Getting Interviews

Once the interview is over it is the time for further steps in screening like physical test, medical test, personality test, intellectual test, etc depending upon the company’s selection process. Generally the final step in every selection process is job offer. When you get job offer clarify all your doubts about timing of job, training period, dress code, etc. Please keep in mind that receiving the offer letter does not mean that you have accepted the job.
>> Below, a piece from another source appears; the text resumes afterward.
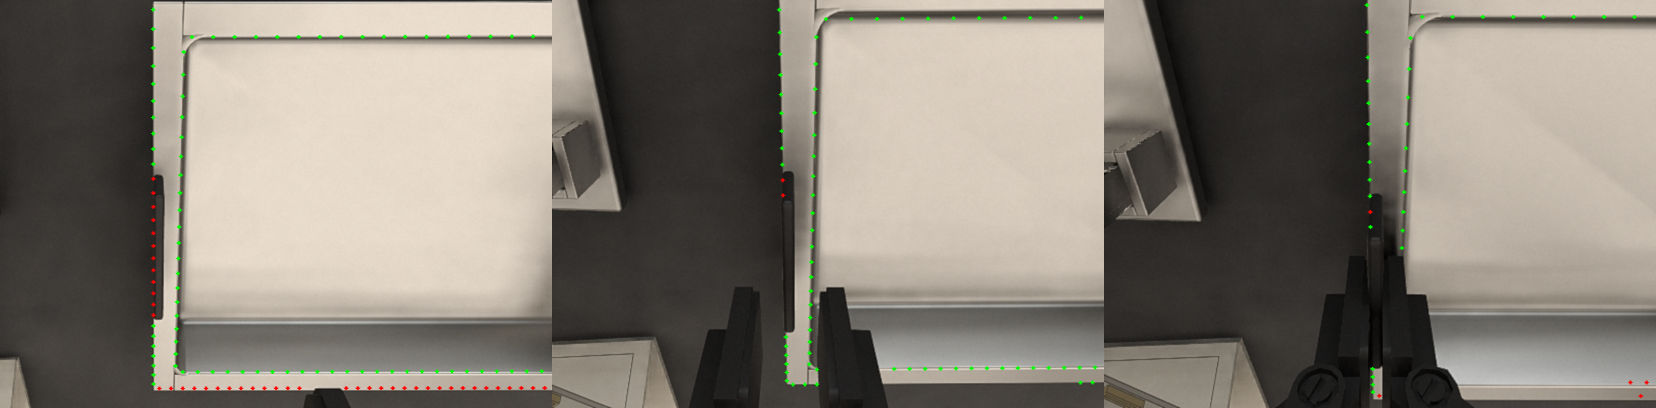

Make sure you inform the acceptance of the offer letter either by calling the company HR or other responsible person or you can just send a mail to the company. Job seeker should read all the details in the offer letter before accepting it. If you are satisfied with all the terms then only accept it. Offer letter consist all details like payment, job responsibilities, training period, company policy, other benefits and responsibilities applicable to you. Once you accept/reject the offer letter the selection process is completed. For more details visit

- Market yourself- A job interview is a platform to market yourself by showcasing your strengths. It is an opportunity for you to prove to the employer that you have the right skills, experience and background to fit in the culture and needs of the organization.

Many people get anxious when they’re preparing for a job interview. But there’s nothing to be nervous about if you’re confident in your abilities. As long as you apply the 3 job interview techniques and tips below, securing your dream job can be as easy as pie.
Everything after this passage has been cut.